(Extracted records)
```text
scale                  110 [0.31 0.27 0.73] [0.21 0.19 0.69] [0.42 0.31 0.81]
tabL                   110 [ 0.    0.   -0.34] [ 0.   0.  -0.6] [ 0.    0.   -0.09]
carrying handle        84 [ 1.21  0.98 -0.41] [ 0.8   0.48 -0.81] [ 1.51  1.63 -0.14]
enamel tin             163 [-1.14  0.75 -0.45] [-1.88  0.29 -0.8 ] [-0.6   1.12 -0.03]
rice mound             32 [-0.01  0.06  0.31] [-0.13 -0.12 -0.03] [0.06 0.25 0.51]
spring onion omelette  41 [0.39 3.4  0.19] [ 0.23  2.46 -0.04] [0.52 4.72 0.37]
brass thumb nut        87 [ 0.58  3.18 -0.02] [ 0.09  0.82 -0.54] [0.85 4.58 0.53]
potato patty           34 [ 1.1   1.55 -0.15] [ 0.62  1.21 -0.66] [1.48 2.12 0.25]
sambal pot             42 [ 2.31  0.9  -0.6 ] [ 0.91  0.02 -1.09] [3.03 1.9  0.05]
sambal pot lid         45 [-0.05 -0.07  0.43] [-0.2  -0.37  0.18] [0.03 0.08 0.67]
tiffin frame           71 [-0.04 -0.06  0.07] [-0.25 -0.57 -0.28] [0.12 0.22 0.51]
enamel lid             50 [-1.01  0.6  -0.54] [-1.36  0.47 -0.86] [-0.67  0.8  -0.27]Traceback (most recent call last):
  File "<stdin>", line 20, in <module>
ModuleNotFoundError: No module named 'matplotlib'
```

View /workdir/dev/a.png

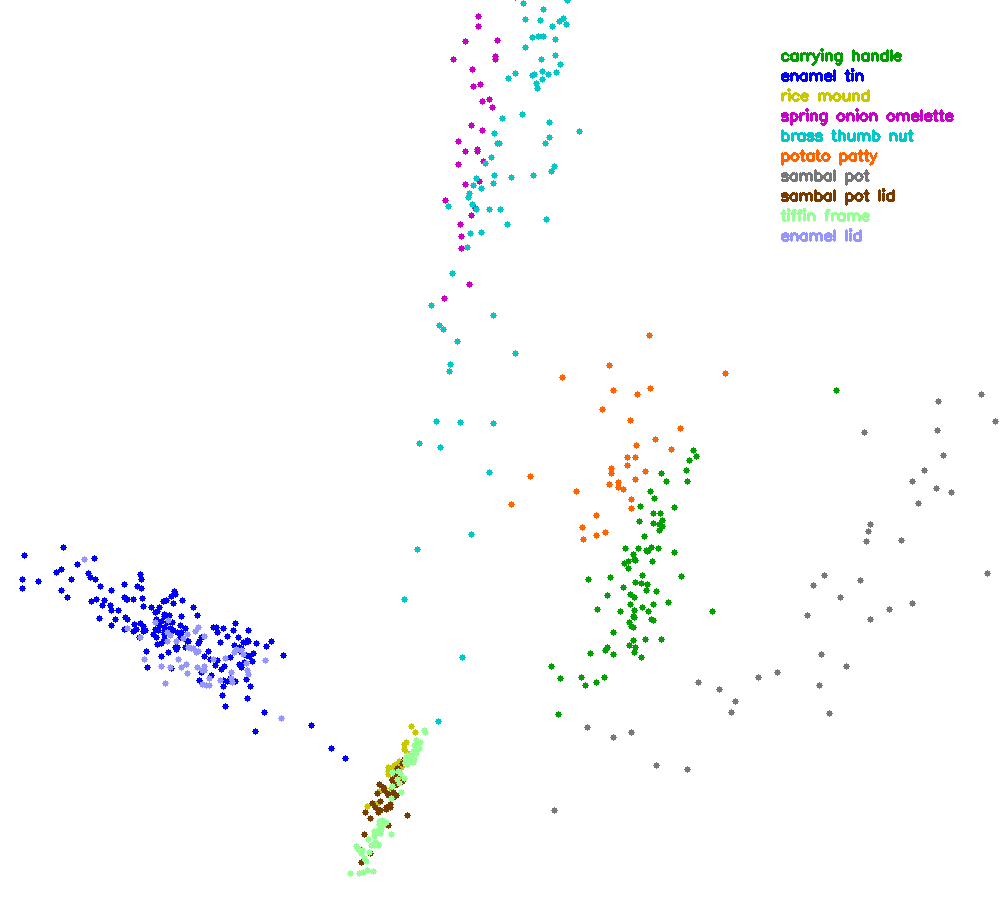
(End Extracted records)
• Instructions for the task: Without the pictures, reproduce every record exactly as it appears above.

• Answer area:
```text
scale                  110 [0.31 0.27 0.73] [0.21 0.19 0.69] [0.42 0.31 0.81]
tabL                   110 [ 0.    0.   -0.34] [ 0.   0.  -0.6] [ 0.    0.   -0.09]
carrying handle        84 [ 1.21  0.98 -0.41] [ 0.8   0.48 -0.81] [ 1.51  1.63 -0.14]
enamel tin             163 [-1.14  0.75 -0.45] [-1.88  0.29 -0.8 ] [-0.6   1.12 -0.03]
rice mound             32 [-0.01  0.06  0.31] [-0.13 -0.12 -0.03] [0.06 0.25 0.51]
spring onion omelette  41 [0.39 3.4  0.19] [ 0.23  2.46 -0.04] [0.52 4.72 0.37]
brass thumb nut        87 [ 0.58  3.18 -0.02] [ 0.09  0.82 -0.54] [0.85 4.58 0.53]
potato patty           34 [ 1.1   1.55 -0.15] [ 0.62  1.21 -0.66] [1.48 2.12 0.25]
sambal pot             42 [ 2.31  0.9  -0.6 ] [ 0.91  0.02 -1.09] [3.03 1.9  0.05]
sambal pot lid         45 [-0.05 -0.07  0.43] [-0.2  -0.37  0.18] [0.03 0.08 0.67]
tiffin frame           71 [-0.04 -0.06  0.07] [-0.25 -0.57 -0.28] [0.12 0.22 0.51]
enamel lid             50 [-1.01  0.6  -0.54] [-1.36  0.47 -0.86] [-0.67  0.8  -0.27]Traceback (most recent call last):
  File "<stdin>", line 20, in <module>
ModuleNotFoundError: No module named 'matplotlib'
```

View /workdir/dev/a.png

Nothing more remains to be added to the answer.